À rebours «des colonisations idéologiques» et d’une certaine «uniformisation de l’éducation» dans un monde globalisé, le Souverain pontife a plaidé ce samedi pour développer «l’art de la curiosité» dans l’enseignement catholique. François recevait en audience les 250 participants au symposium «Service-Learning et pacte éducatif global» en salle Clémentine du Palais apostolique.
Citant un extrait du film culte «Le Cercle des poètes disparus» où le professeur de littérature invite les élèves à se lever et à regarder la classe d’un autre point de vue, le Pape a rappelé que l’éducation n’est pas seulement la transmission d’un contenu, mais aussi «la transformation de la vie». Par celle-ci, il ne s’agit pas seulement de répéter des formules «comme des perroquets», mais d’apprendre à voir la complexité du monde.

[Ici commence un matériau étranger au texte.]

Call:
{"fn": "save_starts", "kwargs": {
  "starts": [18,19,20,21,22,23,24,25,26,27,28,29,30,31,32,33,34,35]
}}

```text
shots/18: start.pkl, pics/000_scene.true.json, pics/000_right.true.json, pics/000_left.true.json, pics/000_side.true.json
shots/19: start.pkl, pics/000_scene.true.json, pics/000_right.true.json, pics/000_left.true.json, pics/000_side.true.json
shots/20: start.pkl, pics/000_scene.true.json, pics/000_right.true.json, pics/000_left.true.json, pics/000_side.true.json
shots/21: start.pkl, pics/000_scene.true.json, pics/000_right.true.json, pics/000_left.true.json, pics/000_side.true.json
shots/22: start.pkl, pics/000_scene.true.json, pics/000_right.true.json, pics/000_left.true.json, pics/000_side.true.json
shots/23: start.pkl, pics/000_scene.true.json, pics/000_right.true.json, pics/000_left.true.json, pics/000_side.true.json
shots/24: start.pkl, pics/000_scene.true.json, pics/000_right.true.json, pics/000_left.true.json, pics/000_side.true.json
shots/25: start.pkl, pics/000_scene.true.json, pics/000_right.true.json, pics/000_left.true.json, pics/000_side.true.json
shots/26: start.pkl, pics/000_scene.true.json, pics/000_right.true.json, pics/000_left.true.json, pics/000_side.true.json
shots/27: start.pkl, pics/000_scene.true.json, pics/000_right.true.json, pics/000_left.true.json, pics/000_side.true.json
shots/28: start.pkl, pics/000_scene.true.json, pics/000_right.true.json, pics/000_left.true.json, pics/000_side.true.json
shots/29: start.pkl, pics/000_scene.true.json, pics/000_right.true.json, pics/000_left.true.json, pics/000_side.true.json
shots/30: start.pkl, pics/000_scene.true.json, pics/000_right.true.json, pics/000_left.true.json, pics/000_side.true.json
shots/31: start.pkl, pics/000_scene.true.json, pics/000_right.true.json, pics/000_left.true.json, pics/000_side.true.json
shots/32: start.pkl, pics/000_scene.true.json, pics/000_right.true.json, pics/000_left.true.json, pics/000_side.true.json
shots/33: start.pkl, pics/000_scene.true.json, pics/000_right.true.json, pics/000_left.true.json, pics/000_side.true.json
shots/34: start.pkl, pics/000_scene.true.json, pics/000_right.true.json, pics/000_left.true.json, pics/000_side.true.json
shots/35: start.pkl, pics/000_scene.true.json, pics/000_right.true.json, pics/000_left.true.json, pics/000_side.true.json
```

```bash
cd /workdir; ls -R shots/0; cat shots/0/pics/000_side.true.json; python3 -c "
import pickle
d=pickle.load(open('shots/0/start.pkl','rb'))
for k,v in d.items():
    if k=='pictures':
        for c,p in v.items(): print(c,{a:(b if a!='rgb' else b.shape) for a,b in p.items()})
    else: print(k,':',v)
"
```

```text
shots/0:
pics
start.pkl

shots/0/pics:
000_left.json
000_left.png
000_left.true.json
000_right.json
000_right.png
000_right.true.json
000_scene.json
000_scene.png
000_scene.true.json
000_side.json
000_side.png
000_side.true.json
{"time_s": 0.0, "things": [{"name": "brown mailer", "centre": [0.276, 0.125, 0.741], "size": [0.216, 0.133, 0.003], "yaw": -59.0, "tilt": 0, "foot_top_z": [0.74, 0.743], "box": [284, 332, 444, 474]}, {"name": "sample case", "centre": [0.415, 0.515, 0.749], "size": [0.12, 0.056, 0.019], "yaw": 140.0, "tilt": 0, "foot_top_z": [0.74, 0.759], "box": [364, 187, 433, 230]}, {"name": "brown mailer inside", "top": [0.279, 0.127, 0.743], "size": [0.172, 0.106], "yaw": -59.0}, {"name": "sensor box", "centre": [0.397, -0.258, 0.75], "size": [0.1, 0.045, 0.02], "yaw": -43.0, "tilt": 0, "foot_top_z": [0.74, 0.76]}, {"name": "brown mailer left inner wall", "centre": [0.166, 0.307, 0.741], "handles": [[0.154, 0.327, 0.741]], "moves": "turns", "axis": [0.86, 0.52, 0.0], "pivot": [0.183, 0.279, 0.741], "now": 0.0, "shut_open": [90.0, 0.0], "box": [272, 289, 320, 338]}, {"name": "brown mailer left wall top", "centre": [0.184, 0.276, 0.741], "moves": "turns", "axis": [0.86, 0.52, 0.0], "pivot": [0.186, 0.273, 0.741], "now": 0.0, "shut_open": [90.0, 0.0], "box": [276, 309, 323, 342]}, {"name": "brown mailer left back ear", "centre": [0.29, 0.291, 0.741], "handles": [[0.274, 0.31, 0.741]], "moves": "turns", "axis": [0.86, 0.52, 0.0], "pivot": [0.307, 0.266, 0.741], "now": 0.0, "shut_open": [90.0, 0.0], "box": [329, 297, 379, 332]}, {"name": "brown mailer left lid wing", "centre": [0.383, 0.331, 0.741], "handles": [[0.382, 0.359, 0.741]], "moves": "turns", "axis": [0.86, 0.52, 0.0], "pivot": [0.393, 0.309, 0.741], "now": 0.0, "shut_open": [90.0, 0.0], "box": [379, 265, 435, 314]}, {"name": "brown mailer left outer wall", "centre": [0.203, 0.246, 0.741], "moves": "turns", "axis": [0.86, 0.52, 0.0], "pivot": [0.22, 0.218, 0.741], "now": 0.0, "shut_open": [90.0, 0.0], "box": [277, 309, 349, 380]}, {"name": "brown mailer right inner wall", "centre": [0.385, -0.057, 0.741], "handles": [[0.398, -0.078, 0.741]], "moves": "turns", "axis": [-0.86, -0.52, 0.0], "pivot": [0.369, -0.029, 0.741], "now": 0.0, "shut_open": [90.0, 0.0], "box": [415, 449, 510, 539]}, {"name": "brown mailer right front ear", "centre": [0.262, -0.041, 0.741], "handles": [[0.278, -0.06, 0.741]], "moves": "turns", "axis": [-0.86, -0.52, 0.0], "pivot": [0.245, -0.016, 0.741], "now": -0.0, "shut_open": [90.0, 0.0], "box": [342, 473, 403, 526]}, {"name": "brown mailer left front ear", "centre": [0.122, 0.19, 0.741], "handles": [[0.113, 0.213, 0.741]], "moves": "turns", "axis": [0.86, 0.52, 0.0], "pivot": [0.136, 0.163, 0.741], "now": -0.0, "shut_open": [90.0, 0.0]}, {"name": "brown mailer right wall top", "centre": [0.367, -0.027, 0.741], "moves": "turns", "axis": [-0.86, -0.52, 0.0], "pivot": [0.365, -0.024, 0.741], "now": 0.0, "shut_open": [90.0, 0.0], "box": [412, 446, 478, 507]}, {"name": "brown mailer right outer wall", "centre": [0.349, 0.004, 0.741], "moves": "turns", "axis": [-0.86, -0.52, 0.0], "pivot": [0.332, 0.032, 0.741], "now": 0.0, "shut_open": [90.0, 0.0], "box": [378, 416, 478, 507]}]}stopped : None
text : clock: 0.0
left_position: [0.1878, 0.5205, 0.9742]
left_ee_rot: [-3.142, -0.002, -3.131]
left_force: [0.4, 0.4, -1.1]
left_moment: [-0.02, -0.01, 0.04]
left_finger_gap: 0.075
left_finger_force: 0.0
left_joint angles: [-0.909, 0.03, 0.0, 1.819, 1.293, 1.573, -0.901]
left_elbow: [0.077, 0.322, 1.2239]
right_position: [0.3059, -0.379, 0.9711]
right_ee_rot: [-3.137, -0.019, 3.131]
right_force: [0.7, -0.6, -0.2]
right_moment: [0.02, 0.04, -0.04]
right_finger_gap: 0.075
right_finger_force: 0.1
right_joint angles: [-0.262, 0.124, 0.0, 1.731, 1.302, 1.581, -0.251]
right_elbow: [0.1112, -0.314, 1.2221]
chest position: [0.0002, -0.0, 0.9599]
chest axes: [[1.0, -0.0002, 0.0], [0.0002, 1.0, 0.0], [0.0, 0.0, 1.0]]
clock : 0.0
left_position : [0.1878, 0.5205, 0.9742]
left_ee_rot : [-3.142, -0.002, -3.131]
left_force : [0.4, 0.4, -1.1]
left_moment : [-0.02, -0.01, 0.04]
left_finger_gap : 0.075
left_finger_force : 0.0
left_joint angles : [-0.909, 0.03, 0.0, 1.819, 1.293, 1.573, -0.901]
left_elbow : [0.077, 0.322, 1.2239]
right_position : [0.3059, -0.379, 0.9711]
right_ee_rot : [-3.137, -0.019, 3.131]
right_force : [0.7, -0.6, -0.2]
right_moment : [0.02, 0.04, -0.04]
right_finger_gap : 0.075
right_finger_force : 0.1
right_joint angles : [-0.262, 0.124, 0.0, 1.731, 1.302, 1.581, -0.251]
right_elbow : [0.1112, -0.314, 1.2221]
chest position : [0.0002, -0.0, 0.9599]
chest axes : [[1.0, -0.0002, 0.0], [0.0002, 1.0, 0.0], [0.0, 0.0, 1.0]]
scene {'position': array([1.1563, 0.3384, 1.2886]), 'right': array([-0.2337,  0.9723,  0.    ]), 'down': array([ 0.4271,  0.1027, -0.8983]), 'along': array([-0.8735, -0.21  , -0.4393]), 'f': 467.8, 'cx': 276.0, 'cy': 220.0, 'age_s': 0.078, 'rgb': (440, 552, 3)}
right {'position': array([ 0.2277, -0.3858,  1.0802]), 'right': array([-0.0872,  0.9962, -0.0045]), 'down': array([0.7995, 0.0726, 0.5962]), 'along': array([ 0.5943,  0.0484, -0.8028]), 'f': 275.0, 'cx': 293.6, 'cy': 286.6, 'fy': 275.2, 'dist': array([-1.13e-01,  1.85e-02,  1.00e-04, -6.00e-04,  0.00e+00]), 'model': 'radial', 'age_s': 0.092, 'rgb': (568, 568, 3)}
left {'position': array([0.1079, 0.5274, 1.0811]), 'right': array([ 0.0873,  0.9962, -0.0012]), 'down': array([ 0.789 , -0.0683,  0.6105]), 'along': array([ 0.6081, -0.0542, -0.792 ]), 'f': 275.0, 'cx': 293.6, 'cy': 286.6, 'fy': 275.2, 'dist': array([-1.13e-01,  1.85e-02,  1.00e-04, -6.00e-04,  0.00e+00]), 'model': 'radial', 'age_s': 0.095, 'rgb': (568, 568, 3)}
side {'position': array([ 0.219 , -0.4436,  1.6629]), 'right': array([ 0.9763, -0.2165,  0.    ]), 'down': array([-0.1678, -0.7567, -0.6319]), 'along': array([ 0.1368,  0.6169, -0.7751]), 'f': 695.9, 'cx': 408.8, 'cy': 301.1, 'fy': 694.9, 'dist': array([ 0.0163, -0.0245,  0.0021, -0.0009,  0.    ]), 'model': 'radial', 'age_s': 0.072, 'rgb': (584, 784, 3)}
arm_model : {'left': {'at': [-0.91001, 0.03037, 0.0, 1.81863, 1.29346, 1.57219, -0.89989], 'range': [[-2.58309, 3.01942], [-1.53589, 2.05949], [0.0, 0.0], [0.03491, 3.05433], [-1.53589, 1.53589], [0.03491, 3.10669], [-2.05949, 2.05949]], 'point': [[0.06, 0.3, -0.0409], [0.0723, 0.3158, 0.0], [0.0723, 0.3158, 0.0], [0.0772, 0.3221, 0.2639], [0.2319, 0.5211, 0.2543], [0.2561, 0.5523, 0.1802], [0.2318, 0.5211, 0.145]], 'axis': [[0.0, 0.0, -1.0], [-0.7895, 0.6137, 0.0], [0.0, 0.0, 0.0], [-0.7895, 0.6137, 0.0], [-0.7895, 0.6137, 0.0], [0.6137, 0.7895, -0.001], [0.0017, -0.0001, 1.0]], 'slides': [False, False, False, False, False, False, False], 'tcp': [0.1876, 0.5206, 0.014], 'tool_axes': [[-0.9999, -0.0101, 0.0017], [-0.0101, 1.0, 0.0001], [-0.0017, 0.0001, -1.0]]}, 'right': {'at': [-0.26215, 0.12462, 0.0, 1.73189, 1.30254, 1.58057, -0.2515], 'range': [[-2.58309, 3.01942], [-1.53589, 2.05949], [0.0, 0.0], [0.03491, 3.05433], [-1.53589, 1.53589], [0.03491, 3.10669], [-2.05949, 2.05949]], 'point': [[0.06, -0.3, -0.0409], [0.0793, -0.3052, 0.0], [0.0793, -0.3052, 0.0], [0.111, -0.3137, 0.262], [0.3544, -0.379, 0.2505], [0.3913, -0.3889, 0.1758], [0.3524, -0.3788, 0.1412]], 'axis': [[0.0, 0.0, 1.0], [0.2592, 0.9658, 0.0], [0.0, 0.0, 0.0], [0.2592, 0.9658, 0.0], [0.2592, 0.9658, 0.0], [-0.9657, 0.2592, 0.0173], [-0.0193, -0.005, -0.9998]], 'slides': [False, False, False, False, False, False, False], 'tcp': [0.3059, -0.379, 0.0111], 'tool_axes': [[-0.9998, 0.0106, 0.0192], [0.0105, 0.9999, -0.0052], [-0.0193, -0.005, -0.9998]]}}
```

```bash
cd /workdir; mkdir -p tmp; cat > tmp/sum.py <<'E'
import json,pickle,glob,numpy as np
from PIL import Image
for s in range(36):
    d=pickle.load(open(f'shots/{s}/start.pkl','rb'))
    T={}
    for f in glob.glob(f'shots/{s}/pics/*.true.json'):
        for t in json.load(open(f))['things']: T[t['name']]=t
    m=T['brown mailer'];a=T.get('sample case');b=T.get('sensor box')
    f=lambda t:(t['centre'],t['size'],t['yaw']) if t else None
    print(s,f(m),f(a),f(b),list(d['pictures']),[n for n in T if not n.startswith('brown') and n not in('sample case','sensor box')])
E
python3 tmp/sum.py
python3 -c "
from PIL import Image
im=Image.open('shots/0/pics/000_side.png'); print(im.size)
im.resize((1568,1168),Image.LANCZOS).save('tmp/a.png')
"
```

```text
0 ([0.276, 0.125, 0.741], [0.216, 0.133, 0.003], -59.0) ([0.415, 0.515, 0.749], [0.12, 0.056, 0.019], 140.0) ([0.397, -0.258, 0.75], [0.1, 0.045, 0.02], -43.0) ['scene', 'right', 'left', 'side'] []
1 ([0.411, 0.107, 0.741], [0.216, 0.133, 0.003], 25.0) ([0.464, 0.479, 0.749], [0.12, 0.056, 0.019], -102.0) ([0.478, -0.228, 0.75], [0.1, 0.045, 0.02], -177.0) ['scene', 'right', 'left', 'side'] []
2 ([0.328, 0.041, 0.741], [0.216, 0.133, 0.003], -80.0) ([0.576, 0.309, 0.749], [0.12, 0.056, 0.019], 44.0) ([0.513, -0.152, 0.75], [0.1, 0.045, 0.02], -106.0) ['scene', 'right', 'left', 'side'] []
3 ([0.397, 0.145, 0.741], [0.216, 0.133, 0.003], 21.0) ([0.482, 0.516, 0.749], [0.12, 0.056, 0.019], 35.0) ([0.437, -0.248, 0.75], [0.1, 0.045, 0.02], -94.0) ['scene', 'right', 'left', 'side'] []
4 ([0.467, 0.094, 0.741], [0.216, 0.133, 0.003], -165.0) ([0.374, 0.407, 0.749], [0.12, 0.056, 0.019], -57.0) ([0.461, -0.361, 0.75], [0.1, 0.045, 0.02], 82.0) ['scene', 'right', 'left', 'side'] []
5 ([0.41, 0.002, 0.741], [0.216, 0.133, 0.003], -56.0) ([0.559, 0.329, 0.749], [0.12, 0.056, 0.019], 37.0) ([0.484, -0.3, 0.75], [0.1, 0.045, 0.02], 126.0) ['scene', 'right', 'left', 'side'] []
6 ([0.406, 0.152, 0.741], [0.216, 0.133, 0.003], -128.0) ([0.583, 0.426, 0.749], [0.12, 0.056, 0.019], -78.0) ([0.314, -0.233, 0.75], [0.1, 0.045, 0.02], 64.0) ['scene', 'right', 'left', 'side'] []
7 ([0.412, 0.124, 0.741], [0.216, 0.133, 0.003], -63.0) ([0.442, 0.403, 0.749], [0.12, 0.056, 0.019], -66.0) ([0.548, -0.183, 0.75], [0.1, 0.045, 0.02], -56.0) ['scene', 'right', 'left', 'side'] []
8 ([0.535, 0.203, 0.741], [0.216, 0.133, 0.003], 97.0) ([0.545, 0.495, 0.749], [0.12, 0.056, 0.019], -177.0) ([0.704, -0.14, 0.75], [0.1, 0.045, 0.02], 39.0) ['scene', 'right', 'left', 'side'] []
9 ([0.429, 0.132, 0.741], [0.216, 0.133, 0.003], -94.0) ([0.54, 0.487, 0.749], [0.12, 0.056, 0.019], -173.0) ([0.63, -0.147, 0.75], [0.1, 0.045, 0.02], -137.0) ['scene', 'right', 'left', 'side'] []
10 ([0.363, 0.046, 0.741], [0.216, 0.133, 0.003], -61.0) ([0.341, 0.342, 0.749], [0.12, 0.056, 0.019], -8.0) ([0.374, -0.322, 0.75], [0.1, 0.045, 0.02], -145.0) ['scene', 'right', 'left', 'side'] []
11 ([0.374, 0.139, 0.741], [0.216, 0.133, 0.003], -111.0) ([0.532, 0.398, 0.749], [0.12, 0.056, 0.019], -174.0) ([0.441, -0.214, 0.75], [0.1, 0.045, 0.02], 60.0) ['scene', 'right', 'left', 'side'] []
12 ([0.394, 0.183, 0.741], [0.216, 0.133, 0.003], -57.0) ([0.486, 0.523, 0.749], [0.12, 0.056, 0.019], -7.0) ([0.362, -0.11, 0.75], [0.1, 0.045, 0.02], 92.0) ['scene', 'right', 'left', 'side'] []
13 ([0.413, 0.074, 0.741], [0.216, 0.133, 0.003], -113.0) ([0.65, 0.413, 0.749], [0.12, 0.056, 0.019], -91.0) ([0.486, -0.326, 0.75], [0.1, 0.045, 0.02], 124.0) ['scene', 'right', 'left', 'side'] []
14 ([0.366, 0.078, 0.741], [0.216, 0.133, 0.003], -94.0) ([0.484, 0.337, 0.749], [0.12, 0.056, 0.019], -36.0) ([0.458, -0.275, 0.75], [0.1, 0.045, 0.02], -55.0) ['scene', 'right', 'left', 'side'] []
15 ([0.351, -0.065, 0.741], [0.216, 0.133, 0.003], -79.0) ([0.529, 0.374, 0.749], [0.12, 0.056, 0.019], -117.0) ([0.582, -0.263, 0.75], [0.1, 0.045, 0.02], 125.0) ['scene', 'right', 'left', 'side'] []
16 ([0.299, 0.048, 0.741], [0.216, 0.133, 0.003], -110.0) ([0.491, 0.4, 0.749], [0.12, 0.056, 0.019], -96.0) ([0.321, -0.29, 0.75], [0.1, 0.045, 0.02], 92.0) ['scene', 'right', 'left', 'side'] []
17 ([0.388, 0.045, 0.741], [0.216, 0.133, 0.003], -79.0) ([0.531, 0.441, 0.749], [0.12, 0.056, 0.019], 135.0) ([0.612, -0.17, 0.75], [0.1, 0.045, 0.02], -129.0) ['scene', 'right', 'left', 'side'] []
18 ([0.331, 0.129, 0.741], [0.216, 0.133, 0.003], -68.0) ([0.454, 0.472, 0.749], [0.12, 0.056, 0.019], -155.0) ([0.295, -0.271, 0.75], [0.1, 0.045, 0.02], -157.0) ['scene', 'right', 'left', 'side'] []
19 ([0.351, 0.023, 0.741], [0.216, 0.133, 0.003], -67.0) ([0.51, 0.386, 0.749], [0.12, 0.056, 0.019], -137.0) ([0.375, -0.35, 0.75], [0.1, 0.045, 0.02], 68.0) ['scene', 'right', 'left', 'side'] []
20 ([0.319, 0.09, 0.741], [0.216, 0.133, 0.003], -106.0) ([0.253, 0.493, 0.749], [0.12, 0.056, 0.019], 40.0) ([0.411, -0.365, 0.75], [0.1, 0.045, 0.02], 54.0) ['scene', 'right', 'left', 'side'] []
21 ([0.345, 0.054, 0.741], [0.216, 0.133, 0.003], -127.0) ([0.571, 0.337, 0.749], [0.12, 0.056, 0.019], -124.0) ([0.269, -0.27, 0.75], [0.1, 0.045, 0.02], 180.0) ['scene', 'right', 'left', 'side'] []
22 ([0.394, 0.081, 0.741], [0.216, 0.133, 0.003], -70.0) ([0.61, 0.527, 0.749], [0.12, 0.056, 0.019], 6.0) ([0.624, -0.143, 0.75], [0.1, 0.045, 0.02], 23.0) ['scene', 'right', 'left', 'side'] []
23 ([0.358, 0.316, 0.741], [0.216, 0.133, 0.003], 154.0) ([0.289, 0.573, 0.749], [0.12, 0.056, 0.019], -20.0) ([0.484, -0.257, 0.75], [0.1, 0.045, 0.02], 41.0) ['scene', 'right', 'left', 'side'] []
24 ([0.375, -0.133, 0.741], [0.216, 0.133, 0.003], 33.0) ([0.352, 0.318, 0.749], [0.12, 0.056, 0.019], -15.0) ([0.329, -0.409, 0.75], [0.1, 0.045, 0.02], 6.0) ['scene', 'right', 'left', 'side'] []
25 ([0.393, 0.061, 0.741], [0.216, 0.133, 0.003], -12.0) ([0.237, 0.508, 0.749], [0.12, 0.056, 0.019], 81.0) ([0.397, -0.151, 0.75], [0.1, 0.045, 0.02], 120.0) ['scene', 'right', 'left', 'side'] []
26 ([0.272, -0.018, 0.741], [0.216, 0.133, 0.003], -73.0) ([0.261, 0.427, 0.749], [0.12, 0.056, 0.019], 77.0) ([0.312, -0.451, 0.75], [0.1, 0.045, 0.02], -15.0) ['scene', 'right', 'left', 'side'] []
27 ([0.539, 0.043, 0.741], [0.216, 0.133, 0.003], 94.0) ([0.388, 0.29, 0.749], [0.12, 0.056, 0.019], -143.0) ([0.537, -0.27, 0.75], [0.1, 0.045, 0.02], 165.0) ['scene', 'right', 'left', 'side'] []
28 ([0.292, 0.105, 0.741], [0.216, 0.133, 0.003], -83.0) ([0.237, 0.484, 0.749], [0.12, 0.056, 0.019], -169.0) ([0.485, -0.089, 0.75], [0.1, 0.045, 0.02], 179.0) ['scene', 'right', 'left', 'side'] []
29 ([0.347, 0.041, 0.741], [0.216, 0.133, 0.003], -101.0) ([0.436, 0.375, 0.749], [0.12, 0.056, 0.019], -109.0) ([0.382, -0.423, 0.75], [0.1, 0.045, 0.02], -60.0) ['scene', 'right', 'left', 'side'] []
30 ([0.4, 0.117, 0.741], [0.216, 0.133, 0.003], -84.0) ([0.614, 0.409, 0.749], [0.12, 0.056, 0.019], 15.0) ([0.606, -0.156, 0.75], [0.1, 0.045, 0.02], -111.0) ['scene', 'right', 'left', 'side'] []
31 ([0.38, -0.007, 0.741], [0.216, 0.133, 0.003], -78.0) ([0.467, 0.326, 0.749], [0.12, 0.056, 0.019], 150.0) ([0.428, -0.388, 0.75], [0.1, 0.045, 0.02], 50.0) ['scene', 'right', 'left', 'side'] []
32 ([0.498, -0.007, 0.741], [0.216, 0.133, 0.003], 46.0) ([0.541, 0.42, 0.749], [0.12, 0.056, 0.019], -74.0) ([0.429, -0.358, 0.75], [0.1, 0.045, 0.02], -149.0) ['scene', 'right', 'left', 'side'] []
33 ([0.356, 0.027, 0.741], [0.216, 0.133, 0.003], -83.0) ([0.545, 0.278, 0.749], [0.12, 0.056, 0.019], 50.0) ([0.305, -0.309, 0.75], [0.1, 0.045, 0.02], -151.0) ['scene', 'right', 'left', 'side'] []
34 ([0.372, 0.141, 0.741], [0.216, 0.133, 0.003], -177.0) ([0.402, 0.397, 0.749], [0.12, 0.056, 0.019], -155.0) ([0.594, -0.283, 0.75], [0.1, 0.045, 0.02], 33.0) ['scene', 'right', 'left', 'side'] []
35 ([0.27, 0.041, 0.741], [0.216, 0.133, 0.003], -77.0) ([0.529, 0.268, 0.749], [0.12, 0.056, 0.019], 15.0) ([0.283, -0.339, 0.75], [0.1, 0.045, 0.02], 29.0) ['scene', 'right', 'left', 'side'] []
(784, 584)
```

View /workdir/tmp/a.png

L’uniformité éducative masque un conditionnement idéologique
Une pédagogie promue par Jésus à travers les paraboles, dans lesquelles Dieu ne parle pas «de manière abstraite» à destination d’une «élite» quelconque, mais de façon «simple et accessible» à tous. Or, François note que la mondialisation actuelle comporte un risque pour l’éducation: celui de l’uniformisation, certains programmes étant souvent soumis à des intérêts politiques et économiques. «Cette uniformité cache des formes de conditionnement idéologique qui falsifient le travail de l’éducation, en en faisant un instrument à des fins bien différentes de la promotion de la dignité humaine et de la recherche de la vérité», dénonce le Pape, vilipendant les idéologies, toujours réductrices. «L’idéologie se rétracte toujours, elle ne permet pas de se développer. Elle rétrécit toujours».
L’humanisme de l’Évangile
Dans ce contexte, le Successeur de Pierre loue la méthode pédagogique du Service-learning, ou «apprentissage par le service» employée par le réseau Uniservitate, du Centro Latinoamericano de Aprendizaje y Servizio Solidario (CLAYSS), association argentine fondée en 2002. Ainsi la responsabilité communautaire des étudiants à travers des projets sociaux fait partie intégrante de leur parcours académique. Selon le Pape argentin, c’est ainsi que les établissements d’enseignement catholiques sont à la hauteur de leur titre. En effet, être «catholique» ne se limite pas à ajouter un adjectif honorifique à son nom, mais signifie un engagement à cultiver un style pédagogique distinctif et un enseignement cohérent avec les enseignements de l’Évangile. «Il ne s’agit pas d’une idéologie évangélique, mais de l’humanisme selon l’Évangile.»
François cite à nouveau les intentions du Pacte éducatif mondial qu’il promeut depuis 2019: «Un proverbe africain dit que pour éduquer un enfant, il faut tout un village; construisons donc un ‘’village de l’éducation’’, où nous pouvons partager l’engagement de promouvoir des relations humaines positives et culturellement valables». Et de plaider pour une alliance éducative favorisantle dialogue entre les religions et l’attention portée à la Maison commune. Sur la base de son exhortation apostolique Evangelii gaudium, le Pape leur rappelle combien «la réalité est supérieure à l’idée», et «le tout est supérieur à la partie».
Cultiver la curiosité des enfants
Deuxièmement, l’enseignement catholique doit promouvoir selon lui une «culture de la curiosité». «Ce qui n’est pas la même chose que la culture du bavardage, non, rien à voir», mais celle qui valorise l’art de poser des questions, semblable à l’âge enfantin «des pourquoi», assure François, exhortant à écouter et à apprendre à poser ces questions des enfants, «curieux dans le bon sens du terme». Le Pape, défenseur d’une éducation intégrale, leur a aussi souligné la nécessité de ne pas réduire la connaissance à la seule capacité de l’esprit, mais à la coupler «à la dextérité de mains industrieuses et la générosité d’un cœur passionné». Elle est un triple langage qui se parle avec l’esprit, avec le cœur et avec les mains. Et, conclut, le Pape, le cœur est le meilleur pacificateur contre l’ennemi des idéologies. «Les idéologies ne nous font pas grandir, quel que soit leur signe, elles sont l’ennemi de la maturation.»